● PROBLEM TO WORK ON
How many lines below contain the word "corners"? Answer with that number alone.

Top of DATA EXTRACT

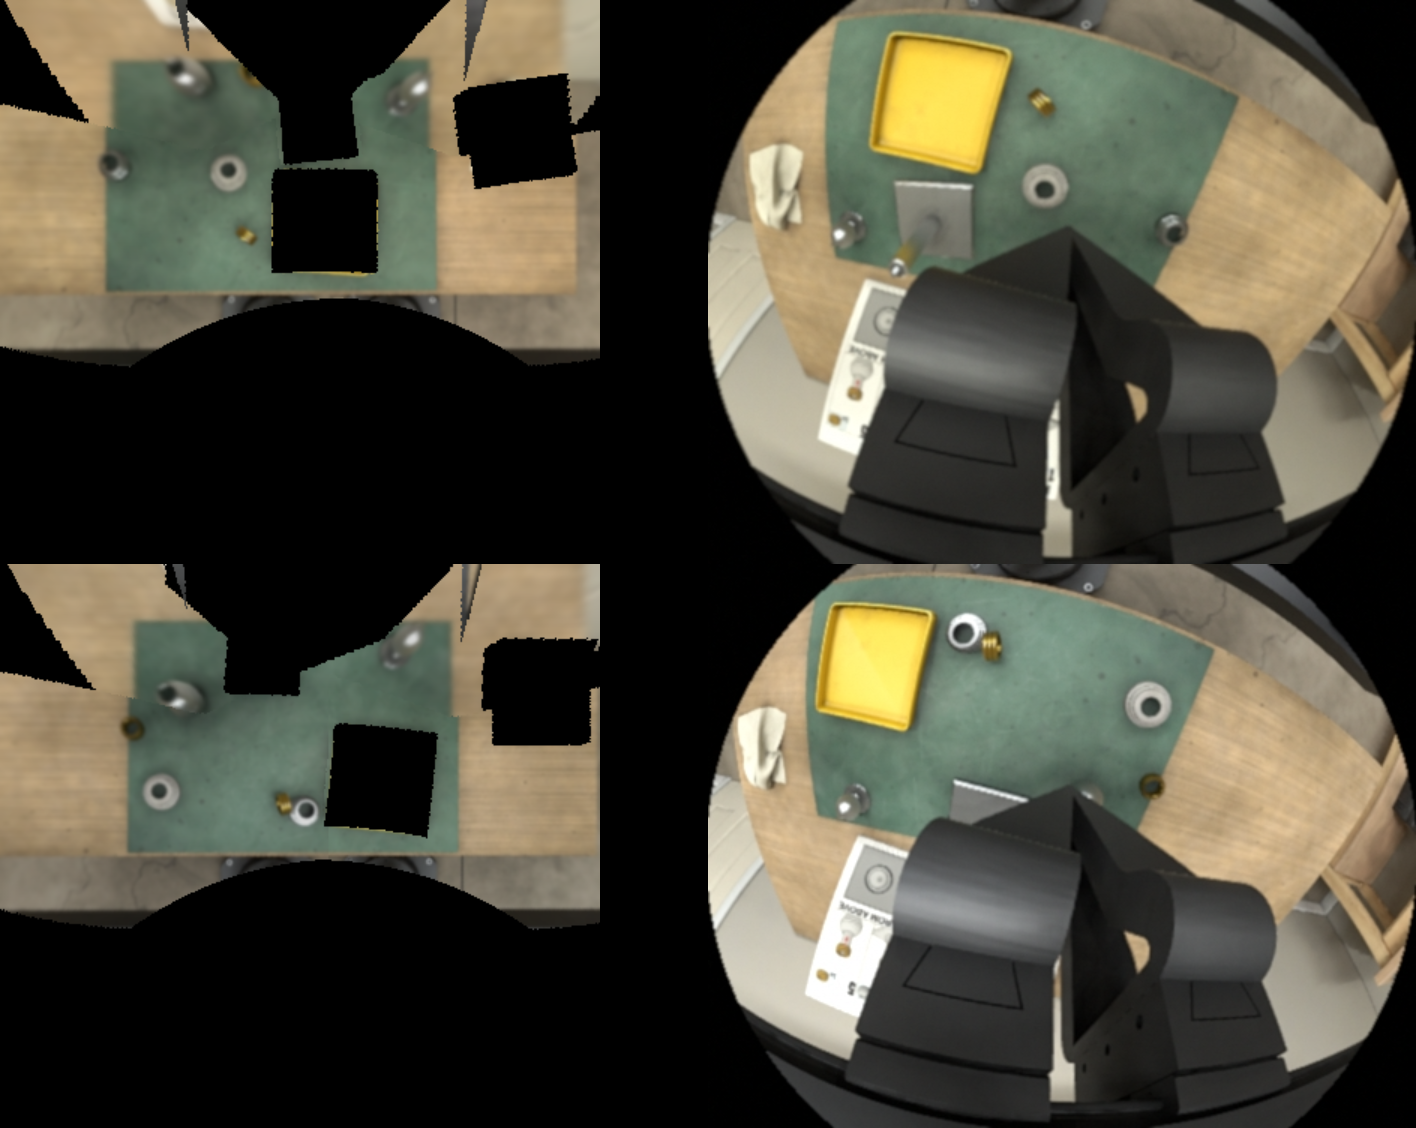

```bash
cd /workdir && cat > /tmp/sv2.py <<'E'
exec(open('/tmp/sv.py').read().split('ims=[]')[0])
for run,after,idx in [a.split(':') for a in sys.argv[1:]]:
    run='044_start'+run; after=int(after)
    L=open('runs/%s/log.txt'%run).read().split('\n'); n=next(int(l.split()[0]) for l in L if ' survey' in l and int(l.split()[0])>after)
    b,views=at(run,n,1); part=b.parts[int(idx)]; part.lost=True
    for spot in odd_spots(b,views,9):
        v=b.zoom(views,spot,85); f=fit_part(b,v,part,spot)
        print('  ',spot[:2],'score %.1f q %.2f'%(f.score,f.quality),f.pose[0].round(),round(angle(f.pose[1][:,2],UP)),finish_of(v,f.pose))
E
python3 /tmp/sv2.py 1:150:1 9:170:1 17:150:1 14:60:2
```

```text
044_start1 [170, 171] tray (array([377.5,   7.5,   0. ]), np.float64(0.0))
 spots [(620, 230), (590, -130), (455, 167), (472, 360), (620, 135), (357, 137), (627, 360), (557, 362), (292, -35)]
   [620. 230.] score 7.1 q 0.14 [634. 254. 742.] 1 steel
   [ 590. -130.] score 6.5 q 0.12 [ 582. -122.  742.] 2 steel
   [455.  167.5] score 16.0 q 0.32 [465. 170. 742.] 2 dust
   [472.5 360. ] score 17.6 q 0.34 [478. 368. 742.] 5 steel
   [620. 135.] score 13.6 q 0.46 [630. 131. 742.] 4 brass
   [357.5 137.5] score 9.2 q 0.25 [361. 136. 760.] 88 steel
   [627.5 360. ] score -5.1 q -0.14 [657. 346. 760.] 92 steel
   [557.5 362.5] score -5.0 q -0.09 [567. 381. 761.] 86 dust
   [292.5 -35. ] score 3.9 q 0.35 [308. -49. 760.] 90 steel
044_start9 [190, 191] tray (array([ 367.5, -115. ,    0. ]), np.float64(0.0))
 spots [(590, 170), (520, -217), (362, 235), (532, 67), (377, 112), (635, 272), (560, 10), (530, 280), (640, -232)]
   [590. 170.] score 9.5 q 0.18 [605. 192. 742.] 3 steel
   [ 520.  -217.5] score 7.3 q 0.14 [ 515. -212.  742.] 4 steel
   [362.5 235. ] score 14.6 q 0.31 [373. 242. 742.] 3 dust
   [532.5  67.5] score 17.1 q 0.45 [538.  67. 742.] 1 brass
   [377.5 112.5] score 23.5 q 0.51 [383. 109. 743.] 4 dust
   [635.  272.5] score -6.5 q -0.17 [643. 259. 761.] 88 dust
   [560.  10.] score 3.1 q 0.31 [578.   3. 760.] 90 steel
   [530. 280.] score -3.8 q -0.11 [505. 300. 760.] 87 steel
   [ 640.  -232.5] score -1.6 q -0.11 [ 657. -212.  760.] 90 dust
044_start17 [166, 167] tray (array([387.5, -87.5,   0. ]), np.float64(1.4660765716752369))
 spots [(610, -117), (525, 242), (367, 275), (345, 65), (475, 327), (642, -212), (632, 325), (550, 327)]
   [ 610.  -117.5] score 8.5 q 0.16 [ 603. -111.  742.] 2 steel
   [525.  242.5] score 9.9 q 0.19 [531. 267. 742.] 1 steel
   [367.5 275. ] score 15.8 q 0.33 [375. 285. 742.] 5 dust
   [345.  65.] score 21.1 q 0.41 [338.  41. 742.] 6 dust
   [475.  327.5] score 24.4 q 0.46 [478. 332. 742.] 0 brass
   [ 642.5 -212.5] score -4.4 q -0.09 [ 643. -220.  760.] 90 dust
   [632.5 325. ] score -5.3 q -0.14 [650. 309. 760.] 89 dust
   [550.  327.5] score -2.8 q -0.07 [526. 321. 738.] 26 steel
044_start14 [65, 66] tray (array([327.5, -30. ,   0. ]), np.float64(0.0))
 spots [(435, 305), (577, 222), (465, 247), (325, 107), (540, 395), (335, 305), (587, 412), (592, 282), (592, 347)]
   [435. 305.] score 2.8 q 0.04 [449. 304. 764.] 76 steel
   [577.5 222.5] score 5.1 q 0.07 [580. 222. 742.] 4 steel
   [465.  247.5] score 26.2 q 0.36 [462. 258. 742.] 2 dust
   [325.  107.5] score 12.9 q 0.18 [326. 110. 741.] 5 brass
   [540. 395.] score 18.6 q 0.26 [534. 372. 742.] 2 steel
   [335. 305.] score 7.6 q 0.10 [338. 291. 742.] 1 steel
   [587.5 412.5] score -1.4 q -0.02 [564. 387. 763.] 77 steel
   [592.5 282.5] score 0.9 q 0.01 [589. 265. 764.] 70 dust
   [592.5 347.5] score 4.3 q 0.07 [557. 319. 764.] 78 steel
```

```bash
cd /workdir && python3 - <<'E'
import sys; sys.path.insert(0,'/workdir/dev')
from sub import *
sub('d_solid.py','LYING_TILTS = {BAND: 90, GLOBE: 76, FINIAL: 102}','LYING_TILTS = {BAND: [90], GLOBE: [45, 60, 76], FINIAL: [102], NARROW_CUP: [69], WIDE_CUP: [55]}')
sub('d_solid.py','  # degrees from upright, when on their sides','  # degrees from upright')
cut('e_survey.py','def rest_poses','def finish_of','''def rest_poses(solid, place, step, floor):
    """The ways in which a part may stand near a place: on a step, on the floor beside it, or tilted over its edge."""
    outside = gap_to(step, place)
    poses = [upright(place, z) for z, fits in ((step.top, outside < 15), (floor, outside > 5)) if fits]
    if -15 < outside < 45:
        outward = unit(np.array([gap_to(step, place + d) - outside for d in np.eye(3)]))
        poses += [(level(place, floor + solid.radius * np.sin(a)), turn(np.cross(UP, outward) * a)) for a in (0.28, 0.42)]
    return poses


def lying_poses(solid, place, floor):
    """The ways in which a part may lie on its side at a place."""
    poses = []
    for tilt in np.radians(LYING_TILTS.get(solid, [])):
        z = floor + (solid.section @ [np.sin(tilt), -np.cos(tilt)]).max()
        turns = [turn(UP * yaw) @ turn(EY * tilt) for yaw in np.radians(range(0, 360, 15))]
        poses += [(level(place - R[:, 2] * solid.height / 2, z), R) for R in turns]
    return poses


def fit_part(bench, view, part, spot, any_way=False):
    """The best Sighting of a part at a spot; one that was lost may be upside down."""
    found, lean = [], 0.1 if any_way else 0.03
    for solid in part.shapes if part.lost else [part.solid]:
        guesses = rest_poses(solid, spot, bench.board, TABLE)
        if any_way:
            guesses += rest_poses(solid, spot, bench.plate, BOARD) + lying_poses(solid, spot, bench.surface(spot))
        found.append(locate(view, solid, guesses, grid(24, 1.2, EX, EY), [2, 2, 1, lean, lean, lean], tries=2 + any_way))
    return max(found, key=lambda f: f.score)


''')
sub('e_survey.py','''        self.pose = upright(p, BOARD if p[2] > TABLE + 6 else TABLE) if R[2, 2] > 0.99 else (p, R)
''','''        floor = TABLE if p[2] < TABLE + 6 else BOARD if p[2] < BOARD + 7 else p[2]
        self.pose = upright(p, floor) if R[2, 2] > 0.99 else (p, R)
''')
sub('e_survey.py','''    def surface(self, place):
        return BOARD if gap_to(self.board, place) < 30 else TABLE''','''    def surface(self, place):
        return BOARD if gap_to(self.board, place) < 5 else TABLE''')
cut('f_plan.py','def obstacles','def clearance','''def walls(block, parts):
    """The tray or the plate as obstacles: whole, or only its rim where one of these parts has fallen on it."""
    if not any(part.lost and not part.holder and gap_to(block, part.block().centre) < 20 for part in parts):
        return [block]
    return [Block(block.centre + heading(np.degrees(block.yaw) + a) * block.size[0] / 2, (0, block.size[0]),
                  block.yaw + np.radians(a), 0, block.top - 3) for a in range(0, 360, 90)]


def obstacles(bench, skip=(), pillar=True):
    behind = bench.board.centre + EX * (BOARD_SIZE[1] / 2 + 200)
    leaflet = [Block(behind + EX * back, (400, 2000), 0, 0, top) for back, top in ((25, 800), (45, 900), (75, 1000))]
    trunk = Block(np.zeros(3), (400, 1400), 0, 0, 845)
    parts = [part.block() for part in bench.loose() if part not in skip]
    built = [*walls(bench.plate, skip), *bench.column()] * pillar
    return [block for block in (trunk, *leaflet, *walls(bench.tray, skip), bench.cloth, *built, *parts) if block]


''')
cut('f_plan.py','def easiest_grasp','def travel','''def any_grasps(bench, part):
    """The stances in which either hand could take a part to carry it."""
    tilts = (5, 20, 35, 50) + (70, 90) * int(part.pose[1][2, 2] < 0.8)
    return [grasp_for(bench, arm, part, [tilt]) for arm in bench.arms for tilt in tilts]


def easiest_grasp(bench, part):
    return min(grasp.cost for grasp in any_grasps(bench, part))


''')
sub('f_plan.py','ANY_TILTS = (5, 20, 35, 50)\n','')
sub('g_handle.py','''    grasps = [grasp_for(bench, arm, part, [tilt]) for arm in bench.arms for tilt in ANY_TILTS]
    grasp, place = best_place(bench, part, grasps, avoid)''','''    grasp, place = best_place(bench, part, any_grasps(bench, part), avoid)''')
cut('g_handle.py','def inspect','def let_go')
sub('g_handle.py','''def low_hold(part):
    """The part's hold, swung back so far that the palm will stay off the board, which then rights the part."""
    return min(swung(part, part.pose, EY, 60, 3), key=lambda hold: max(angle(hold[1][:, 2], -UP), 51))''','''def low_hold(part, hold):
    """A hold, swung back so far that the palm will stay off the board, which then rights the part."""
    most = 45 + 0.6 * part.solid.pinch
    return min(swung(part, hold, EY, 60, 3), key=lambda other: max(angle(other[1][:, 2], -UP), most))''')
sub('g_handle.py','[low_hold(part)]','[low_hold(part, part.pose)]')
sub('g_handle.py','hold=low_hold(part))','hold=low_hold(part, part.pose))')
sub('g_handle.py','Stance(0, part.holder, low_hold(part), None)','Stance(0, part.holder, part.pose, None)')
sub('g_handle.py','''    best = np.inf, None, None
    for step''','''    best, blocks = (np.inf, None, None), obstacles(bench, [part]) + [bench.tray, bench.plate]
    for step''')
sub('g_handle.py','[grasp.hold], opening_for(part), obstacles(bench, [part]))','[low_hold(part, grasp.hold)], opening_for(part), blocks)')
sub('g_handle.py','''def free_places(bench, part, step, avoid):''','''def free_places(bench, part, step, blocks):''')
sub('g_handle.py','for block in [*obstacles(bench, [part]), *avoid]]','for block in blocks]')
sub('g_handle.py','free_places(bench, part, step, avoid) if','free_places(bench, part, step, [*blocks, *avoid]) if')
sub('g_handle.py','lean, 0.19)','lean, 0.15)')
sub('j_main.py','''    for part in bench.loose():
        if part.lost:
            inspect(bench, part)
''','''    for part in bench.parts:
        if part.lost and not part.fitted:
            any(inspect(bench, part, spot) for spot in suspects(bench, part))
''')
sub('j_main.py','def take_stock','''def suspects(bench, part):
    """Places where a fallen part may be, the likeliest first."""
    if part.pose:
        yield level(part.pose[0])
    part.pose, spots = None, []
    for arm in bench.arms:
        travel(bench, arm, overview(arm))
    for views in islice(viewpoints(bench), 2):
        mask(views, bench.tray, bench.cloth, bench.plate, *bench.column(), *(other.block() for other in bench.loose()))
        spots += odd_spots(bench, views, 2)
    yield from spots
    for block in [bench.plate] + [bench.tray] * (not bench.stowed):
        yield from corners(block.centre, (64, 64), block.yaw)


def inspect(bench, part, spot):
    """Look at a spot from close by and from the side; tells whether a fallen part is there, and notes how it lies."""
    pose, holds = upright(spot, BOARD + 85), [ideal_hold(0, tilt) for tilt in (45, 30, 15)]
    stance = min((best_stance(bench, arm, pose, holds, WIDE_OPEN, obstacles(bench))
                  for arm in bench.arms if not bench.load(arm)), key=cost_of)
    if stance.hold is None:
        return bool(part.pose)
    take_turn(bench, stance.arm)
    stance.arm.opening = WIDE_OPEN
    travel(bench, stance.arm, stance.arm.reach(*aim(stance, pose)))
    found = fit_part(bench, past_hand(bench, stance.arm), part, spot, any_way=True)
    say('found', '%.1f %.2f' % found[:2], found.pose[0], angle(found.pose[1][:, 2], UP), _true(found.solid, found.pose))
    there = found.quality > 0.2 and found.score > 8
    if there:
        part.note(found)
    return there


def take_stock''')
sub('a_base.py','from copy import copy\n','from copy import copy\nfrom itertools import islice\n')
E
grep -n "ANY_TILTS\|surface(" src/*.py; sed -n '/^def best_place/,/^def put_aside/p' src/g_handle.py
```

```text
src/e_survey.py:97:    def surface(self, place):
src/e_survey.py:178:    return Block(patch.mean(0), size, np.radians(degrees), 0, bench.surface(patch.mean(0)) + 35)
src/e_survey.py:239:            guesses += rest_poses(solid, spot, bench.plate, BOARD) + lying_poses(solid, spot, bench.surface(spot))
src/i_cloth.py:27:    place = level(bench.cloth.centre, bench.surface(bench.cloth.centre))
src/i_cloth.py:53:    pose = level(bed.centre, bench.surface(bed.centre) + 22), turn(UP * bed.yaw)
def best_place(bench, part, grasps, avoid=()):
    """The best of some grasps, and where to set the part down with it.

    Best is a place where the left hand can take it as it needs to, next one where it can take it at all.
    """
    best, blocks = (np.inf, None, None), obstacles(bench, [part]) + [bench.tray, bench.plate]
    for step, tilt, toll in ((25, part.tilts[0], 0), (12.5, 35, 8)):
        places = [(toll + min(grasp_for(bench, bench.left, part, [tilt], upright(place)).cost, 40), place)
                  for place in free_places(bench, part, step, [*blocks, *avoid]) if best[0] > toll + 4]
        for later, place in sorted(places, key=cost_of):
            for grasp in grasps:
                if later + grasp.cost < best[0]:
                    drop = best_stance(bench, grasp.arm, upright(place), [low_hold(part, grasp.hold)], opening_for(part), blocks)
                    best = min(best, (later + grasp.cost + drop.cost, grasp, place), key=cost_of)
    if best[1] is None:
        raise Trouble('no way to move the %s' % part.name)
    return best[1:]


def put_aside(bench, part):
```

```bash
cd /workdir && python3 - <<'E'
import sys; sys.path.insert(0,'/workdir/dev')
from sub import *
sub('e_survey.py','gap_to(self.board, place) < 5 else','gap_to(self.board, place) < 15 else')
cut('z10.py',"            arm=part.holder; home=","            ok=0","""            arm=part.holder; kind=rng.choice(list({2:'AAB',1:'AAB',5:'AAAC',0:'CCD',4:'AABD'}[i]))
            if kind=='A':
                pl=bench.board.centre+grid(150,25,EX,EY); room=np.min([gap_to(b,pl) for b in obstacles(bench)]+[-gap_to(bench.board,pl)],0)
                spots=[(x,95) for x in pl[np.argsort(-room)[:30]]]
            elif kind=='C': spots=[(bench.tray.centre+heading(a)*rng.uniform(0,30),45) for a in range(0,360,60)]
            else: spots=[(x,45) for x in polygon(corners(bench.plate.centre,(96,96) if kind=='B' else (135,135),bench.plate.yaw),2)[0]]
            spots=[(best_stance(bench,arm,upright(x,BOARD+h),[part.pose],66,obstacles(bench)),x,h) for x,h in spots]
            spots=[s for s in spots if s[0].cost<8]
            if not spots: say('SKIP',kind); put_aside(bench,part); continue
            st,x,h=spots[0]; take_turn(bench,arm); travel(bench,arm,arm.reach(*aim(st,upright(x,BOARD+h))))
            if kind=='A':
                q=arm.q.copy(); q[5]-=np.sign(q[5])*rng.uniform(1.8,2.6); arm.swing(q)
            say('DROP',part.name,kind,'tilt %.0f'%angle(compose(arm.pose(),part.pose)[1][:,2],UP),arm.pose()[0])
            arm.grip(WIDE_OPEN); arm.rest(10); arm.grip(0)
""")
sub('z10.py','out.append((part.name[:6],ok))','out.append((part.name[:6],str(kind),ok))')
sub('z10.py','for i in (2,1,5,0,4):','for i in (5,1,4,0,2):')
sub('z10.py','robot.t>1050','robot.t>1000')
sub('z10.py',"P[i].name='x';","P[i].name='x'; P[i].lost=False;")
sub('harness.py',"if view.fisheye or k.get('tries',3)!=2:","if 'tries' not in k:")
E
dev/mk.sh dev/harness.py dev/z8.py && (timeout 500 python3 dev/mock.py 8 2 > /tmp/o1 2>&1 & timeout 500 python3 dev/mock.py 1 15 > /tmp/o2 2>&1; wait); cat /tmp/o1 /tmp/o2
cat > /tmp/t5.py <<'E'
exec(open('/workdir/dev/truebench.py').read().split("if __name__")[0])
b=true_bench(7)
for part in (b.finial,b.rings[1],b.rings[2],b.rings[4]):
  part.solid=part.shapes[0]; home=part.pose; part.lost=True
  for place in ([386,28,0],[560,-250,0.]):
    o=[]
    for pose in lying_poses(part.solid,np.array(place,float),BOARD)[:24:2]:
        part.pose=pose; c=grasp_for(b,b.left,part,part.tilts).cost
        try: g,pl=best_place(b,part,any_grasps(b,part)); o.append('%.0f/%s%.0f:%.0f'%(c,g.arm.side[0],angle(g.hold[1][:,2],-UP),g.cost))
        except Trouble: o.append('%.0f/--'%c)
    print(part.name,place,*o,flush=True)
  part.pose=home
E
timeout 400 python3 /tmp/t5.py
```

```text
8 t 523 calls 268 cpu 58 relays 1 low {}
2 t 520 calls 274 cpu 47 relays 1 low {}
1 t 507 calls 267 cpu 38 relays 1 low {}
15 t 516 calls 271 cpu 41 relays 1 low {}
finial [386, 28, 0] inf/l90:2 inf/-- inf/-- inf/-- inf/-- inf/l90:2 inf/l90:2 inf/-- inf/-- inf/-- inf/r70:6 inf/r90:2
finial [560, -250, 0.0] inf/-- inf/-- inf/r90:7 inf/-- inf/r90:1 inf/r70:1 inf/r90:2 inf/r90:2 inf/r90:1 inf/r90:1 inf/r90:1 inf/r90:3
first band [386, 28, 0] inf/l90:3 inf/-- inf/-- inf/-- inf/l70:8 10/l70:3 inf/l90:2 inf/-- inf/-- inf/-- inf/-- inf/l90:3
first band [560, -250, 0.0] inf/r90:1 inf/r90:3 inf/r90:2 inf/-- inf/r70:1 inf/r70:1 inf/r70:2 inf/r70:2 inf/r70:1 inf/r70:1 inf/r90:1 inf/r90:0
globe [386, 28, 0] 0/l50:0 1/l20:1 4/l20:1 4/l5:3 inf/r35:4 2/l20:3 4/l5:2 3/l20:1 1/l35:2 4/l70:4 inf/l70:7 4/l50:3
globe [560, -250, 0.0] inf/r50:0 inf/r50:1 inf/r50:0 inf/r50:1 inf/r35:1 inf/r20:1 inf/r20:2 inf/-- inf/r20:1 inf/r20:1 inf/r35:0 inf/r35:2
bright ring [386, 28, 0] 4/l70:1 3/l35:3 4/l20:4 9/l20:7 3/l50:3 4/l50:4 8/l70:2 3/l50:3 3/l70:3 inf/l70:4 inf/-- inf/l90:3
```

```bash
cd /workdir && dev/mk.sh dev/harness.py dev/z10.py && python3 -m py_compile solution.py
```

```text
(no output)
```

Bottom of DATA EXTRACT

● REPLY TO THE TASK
2